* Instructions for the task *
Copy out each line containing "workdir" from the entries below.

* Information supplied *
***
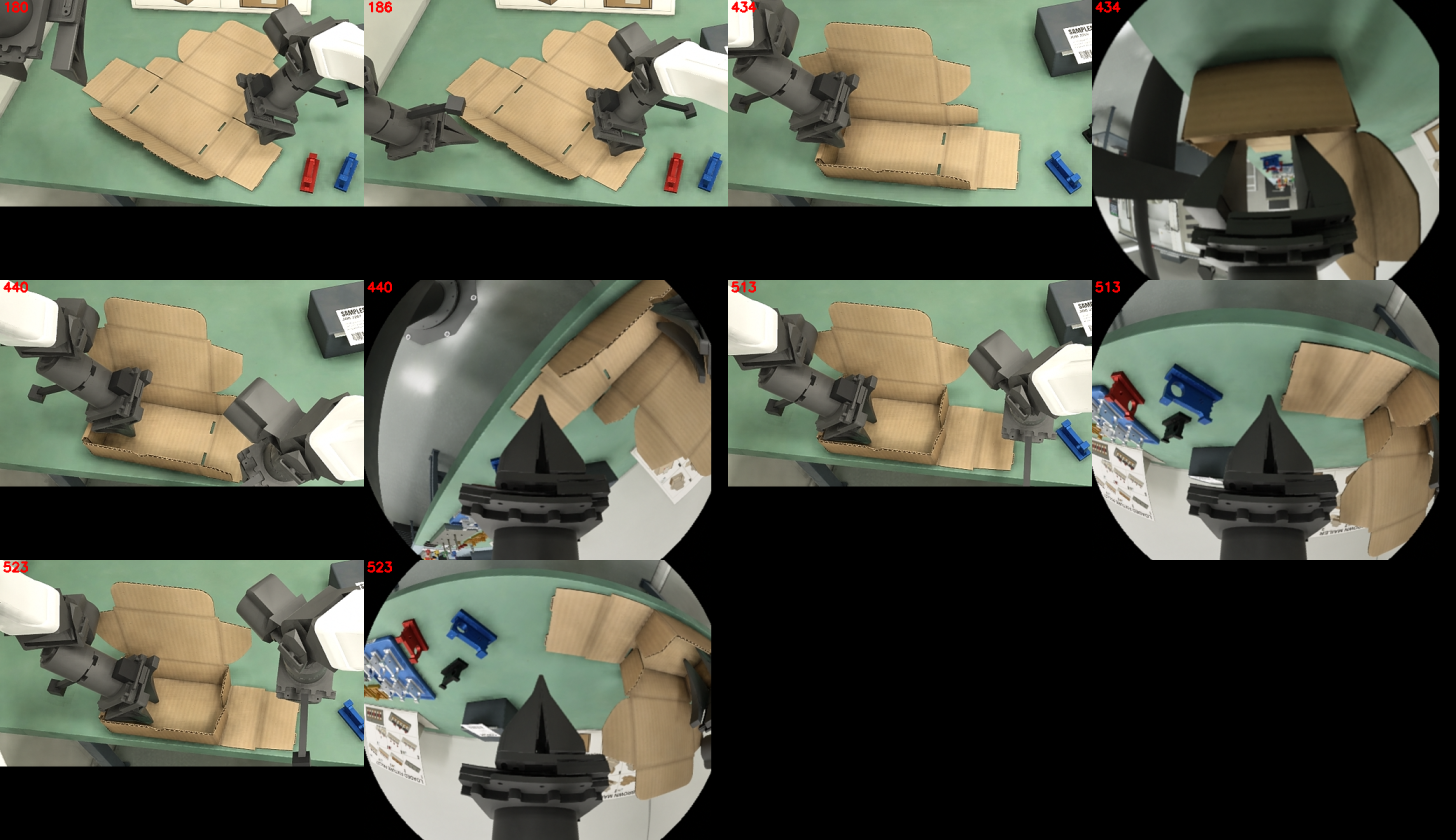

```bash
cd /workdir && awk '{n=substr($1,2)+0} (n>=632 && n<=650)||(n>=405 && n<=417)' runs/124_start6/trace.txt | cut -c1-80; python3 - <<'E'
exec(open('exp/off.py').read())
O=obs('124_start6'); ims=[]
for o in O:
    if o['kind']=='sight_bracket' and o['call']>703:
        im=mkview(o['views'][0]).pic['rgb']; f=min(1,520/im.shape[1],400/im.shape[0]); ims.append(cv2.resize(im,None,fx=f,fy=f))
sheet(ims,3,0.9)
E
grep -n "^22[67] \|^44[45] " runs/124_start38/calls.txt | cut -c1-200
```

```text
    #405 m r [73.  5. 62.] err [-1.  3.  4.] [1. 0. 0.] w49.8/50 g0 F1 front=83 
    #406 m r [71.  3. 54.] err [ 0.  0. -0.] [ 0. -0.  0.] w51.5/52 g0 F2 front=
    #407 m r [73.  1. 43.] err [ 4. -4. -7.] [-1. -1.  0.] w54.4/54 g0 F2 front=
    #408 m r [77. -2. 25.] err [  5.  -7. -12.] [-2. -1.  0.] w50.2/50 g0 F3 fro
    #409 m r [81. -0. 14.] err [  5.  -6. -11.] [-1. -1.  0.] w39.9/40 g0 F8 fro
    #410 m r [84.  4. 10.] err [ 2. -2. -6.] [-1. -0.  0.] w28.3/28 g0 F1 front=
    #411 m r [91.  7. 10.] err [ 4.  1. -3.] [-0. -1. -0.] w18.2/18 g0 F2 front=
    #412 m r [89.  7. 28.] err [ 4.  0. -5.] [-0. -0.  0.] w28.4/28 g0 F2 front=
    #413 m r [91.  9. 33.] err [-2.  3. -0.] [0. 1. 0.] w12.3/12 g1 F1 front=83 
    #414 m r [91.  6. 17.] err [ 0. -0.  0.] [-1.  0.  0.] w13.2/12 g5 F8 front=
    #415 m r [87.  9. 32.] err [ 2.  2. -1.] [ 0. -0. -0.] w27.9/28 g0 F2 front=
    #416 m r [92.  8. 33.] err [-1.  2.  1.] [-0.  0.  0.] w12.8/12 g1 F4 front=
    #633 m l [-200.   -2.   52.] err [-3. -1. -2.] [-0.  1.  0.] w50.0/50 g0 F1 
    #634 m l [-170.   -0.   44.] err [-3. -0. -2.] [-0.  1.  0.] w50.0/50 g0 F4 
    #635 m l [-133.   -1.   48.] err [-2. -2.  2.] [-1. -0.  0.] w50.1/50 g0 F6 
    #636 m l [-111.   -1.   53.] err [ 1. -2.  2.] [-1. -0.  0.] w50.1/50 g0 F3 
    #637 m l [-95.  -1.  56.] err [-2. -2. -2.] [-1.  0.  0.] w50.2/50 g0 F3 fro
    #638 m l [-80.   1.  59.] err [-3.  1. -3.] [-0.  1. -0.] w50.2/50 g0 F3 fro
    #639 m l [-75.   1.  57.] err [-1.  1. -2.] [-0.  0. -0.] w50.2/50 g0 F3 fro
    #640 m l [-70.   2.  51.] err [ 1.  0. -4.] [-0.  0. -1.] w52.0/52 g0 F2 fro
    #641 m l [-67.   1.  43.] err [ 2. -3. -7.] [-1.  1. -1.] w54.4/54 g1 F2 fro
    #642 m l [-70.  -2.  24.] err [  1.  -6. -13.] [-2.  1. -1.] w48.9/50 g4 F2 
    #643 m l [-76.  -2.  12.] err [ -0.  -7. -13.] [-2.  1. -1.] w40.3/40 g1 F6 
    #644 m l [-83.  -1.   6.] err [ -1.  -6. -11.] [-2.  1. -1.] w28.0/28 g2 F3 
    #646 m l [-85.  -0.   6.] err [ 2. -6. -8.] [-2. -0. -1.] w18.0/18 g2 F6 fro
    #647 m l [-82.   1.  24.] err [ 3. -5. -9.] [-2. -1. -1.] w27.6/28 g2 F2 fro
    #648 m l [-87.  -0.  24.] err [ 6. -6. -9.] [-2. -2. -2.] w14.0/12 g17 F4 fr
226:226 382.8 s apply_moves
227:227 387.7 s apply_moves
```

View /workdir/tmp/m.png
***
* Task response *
cd /workdir && awk '{n=substr($1,2)+0} (n>=632 && n<=650)||(n>=405 && n<=417)' runs/124_start6/trace.txt | cut -c1-80; python3 - <<'E'
View /workdir/tmp/m.png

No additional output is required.